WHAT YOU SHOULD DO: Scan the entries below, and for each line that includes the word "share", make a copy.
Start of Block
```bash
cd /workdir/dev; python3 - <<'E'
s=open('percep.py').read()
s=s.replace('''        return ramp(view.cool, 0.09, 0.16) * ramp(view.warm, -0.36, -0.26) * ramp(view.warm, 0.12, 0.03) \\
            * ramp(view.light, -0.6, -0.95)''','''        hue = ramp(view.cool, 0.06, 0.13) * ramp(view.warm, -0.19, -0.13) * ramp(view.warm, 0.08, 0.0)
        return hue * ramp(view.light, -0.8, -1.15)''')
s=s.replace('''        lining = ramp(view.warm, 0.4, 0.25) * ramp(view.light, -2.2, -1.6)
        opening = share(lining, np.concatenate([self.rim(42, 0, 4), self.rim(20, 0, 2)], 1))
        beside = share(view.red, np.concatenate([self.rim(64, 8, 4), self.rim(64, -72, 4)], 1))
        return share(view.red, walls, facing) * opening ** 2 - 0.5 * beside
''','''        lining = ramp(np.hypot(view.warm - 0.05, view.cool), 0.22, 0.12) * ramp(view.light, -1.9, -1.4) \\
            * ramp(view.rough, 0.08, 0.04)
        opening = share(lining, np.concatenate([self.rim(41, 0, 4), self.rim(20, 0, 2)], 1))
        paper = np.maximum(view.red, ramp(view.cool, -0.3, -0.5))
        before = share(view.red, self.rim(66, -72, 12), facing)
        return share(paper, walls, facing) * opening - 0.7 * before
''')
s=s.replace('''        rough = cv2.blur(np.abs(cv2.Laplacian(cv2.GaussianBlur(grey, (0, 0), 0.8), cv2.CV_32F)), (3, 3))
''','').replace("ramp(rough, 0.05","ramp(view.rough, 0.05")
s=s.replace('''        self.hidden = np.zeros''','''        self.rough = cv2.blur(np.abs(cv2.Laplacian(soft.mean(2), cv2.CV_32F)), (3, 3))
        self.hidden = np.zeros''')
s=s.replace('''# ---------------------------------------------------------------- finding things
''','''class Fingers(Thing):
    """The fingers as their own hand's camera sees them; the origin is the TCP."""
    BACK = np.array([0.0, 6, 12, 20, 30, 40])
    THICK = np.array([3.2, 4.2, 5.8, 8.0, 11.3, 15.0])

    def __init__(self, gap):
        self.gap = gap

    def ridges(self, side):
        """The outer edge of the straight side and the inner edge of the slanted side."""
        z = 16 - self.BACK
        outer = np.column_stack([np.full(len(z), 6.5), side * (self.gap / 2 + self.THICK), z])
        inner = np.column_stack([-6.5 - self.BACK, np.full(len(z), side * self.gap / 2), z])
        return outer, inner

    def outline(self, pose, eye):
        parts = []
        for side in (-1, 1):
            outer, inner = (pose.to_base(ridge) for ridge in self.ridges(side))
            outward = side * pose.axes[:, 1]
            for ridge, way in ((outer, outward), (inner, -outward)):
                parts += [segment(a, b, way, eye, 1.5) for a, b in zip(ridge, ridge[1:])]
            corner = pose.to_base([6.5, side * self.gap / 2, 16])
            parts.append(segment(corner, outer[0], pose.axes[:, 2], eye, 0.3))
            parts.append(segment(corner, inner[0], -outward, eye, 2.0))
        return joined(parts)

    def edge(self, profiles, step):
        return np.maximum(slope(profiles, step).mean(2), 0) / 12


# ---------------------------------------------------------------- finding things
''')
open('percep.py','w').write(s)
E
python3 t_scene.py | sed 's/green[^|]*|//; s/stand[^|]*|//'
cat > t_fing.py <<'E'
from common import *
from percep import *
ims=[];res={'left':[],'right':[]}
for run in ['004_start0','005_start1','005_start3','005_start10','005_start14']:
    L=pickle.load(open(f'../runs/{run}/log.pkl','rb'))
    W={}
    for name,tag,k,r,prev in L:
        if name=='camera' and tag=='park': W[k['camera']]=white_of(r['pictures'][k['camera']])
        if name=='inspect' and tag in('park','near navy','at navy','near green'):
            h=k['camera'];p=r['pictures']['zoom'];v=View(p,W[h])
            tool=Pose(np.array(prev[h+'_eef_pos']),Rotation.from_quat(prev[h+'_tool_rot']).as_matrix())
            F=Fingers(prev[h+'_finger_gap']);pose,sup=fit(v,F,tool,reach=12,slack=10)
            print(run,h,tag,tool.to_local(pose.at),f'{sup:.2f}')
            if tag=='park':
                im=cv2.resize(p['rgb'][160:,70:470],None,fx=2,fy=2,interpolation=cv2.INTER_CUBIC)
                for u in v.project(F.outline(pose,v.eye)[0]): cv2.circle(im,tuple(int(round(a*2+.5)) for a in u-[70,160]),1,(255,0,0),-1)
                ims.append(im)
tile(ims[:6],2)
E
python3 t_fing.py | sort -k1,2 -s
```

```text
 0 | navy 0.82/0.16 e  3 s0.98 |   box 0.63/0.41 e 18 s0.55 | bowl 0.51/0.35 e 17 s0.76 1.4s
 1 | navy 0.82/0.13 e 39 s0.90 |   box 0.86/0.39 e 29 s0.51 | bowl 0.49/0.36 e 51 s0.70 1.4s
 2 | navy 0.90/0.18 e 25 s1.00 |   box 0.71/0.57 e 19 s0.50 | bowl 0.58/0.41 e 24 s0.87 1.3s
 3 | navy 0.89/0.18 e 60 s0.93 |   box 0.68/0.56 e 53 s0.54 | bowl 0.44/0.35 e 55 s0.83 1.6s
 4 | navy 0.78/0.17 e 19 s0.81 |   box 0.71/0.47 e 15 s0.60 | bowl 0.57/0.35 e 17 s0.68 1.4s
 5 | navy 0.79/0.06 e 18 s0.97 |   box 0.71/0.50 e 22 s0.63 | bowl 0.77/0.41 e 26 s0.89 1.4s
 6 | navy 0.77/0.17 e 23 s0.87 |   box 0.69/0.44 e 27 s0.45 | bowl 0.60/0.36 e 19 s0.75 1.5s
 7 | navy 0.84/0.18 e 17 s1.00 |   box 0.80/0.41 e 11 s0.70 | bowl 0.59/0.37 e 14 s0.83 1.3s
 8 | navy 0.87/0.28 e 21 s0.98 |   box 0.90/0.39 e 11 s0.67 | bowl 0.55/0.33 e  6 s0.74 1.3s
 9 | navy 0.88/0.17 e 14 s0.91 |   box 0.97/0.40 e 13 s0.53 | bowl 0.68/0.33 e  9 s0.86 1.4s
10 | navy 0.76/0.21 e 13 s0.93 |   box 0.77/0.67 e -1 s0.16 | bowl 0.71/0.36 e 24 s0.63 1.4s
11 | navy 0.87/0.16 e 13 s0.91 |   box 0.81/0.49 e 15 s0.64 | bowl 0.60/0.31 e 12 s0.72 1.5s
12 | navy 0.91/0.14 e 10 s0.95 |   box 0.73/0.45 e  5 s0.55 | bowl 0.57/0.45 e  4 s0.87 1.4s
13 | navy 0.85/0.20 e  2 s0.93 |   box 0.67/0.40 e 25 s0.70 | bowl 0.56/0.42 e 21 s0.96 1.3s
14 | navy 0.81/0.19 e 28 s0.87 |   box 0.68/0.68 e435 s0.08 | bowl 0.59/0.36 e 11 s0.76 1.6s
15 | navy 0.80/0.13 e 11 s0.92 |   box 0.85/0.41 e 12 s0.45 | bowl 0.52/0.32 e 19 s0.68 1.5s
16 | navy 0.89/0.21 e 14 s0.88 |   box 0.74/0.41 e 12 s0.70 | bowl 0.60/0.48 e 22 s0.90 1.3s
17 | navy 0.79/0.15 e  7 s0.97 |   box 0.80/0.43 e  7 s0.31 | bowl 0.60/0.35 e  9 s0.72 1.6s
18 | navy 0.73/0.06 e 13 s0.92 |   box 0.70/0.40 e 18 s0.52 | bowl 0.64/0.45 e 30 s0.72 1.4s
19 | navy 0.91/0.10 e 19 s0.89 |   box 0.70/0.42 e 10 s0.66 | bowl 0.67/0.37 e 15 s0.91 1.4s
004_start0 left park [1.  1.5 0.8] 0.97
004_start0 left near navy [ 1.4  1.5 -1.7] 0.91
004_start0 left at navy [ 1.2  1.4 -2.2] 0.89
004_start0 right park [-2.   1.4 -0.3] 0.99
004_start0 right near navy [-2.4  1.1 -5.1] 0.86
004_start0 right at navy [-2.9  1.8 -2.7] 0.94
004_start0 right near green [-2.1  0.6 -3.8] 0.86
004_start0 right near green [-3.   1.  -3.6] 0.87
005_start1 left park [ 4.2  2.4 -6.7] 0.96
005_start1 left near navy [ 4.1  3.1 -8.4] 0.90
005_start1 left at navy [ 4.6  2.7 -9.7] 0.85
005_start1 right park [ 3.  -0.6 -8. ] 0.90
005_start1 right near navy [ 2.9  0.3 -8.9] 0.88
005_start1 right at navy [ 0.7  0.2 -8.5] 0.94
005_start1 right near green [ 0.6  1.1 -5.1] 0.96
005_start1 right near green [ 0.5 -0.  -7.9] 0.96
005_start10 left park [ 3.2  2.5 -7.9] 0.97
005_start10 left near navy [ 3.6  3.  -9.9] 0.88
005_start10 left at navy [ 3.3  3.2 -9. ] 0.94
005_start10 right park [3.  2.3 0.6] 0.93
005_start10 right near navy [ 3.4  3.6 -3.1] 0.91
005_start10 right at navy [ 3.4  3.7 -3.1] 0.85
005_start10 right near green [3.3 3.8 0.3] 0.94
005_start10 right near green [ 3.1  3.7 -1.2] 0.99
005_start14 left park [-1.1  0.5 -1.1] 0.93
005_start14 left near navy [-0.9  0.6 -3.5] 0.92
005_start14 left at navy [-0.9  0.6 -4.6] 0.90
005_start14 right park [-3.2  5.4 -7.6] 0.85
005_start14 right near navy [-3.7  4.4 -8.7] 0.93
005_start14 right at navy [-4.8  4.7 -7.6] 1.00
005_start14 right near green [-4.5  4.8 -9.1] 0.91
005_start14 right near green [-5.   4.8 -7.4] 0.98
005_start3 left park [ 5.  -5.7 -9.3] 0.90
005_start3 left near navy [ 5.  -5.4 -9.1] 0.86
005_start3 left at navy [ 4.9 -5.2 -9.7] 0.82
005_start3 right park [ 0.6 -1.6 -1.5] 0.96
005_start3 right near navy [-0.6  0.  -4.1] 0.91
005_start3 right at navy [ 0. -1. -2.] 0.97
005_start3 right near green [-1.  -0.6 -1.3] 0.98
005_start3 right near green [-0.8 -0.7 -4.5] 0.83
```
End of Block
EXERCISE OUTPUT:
        opening = share(lining, np.concatenate([self.rim(42, 0, 4), self.rim(20, 0, 2)], 1))
        beside = share(view.red, np.concatenate([self.rim(64, 8, 4), self.rim(64, -72, 4)], 1))
        return share(view.red, walls, facing) * opening ** 2 - 0.5 * beside
        opening = share(lining, np.concatenate([self.rim(41, 0, 4), self.rim(20, 0, 2)], 1))
        before = share(view.red, self.rim(66, -72, 12), facing)
        return share(paper, walls, facing) * opening - 0.7 * before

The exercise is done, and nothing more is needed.